Makna Budaya dan Konservasi
Golden Pheasant memiliki tempat khusus dalam budaya Tiongkok, sering dilambangkan sebagai simbol keberuntungan, keindahan, dan kemakmuran. Motif burung ini juga kerap muncul dalam seni tradisional dan kain khas Tiongkok.
Meskipun memiliki warna mencolok, burung ini cukup pintar bersembunyi. Warna-warna cerahnya justru menyatu dengan bayangan dan cahaya yang menembus dedaunan di habitat alaminya.
Bagi Anda yang tertarik memelihara Golden Pheasant, pastikan menyediakan kandang yang luas dan aman.

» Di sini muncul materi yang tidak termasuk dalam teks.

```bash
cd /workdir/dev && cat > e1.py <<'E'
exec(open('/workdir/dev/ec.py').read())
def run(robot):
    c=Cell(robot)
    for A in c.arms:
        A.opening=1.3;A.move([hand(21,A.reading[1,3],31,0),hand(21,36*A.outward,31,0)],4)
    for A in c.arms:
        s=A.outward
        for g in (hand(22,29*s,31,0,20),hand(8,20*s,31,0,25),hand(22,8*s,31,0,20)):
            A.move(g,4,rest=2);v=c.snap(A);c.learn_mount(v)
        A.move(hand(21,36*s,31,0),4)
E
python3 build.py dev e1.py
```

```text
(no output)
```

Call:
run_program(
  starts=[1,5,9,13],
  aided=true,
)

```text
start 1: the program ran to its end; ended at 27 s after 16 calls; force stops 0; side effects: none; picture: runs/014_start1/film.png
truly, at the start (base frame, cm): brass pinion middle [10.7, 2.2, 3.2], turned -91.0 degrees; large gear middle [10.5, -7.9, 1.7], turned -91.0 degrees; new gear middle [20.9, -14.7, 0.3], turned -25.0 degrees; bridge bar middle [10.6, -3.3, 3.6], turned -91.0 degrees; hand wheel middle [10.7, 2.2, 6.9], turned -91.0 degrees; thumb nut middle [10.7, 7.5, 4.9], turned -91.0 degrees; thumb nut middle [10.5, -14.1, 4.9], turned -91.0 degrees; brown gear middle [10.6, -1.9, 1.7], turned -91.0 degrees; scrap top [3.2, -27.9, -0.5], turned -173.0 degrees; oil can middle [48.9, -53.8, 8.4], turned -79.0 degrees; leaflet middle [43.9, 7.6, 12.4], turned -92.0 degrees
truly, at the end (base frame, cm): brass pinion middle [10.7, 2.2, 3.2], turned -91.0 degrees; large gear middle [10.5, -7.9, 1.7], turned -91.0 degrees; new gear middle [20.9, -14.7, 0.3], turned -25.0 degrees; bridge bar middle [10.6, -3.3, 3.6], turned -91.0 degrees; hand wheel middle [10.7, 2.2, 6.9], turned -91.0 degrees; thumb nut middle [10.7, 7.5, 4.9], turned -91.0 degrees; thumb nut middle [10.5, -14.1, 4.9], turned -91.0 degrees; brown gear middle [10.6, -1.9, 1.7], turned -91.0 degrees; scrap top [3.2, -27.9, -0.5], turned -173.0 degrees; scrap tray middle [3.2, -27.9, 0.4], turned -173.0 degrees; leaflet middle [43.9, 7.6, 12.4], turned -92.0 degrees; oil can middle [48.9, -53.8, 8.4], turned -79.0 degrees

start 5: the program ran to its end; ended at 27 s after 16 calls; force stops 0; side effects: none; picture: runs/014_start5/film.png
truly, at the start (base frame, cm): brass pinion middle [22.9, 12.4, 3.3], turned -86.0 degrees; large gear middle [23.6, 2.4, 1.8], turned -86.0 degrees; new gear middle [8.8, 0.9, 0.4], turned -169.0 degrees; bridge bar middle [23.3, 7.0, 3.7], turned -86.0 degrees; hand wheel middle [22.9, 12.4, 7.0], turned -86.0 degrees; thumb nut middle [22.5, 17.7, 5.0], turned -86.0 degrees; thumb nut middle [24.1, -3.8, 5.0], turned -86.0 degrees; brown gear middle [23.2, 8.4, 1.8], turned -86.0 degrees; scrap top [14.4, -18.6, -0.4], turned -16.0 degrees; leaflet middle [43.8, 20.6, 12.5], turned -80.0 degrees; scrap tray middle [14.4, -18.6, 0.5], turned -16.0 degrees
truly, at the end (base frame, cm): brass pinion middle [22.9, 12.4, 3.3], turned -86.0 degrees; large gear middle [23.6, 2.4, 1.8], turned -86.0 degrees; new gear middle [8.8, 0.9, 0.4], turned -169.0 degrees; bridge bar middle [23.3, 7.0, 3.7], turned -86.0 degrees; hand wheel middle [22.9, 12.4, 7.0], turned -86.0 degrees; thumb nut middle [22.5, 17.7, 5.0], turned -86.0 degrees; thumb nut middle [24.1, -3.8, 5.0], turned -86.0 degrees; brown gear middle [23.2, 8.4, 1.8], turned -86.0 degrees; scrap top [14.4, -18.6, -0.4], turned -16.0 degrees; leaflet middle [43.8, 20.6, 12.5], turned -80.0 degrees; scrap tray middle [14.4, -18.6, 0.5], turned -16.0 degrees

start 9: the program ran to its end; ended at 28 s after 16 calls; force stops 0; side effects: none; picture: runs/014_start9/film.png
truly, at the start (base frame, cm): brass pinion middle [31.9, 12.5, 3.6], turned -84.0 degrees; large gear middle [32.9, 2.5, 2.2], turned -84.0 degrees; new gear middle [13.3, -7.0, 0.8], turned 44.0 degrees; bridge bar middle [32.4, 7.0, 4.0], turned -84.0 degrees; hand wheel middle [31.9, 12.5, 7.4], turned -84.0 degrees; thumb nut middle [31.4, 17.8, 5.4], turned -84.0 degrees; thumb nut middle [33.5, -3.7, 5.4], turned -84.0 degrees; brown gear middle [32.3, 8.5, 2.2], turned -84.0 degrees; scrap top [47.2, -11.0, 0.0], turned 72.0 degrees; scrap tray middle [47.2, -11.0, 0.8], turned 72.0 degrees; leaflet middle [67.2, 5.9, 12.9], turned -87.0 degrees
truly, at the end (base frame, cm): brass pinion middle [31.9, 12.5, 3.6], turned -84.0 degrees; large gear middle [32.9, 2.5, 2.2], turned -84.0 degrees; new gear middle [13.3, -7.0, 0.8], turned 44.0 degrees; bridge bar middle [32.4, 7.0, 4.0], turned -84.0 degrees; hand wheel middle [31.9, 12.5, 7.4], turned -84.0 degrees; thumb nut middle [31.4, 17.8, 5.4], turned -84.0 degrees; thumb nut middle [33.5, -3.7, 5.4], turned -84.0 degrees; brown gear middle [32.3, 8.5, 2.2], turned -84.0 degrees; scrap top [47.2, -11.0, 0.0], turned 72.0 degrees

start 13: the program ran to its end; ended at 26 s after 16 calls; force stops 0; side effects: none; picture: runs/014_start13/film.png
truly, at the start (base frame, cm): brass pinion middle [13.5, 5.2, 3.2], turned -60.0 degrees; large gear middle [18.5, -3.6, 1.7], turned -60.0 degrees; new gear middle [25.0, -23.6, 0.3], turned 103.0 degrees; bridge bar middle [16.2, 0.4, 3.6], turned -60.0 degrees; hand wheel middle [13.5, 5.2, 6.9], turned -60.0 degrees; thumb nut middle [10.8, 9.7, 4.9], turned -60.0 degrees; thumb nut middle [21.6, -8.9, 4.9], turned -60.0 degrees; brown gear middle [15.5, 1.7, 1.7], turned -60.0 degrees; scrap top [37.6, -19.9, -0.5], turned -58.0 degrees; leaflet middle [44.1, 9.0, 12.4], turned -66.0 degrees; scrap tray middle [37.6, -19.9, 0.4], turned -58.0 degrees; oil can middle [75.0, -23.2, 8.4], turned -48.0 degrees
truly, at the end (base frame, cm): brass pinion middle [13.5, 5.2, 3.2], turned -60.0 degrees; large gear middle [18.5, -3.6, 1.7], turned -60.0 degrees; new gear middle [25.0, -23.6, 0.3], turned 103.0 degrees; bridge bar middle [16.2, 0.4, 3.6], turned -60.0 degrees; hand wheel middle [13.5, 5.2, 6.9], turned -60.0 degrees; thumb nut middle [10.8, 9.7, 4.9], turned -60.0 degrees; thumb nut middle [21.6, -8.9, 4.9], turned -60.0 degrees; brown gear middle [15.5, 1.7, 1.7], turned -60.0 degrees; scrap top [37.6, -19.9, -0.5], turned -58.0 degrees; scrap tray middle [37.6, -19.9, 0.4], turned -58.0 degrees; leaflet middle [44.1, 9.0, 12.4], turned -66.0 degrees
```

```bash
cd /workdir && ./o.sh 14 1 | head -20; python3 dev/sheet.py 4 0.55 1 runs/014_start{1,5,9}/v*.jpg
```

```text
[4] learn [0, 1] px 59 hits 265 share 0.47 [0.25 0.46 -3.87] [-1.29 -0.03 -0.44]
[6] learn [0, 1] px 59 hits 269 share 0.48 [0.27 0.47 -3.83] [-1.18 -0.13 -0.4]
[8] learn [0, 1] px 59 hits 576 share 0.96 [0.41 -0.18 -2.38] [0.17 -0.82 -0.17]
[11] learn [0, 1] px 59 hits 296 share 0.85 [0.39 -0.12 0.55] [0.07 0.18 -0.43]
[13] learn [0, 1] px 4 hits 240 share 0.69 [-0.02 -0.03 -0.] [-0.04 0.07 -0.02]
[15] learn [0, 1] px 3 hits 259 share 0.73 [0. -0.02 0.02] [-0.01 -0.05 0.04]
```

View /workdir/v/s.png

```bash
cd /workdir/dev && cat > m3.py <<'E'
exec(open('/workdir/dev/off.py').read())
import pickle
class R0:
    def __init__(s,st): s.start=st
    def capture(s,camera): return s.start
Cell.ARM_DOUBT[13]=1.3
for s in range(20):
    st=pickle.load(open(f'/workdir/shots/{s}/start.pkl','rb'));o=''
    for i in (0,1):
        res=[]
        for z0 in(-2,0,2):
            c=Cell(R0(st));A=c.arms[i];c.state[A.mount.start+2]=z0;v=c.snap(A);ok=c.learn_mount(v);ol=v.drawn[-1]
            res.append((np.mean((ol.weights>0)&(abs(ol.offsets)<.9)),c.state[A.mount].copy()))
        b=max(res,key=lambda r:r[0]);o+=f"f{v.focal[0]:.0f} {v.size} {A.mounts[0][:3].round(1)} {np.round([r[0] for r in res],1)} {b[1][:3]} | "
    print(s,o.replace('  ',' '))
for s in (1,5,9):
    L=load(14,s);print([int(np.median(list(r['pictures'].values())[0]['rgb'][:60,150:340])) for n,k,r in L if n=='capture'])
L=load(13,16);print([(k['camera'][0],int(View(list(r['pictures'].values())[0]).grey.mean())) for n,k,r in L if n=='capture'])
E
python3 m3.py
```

Burung ini aktif dan membutuhkan ruang untuk bergerak bebas.
Pemberian pakan juga harus diperhatikan agar tetap sehat dan tampil menawan. Perpaduan biji-bijian, sayuran segar, dan suplemen akan menjaga kualitas bulu serta kondisi fisiknya. Faktor pencahayaan dan kelembapan udara juga penting dalam menjaga kesehatan burung ini.
Dengan perawatan yang baik, Golden Pheasant bisa hidup hingga 10–15 tahun, bahkan lebih lama di lingkungan yang optimal.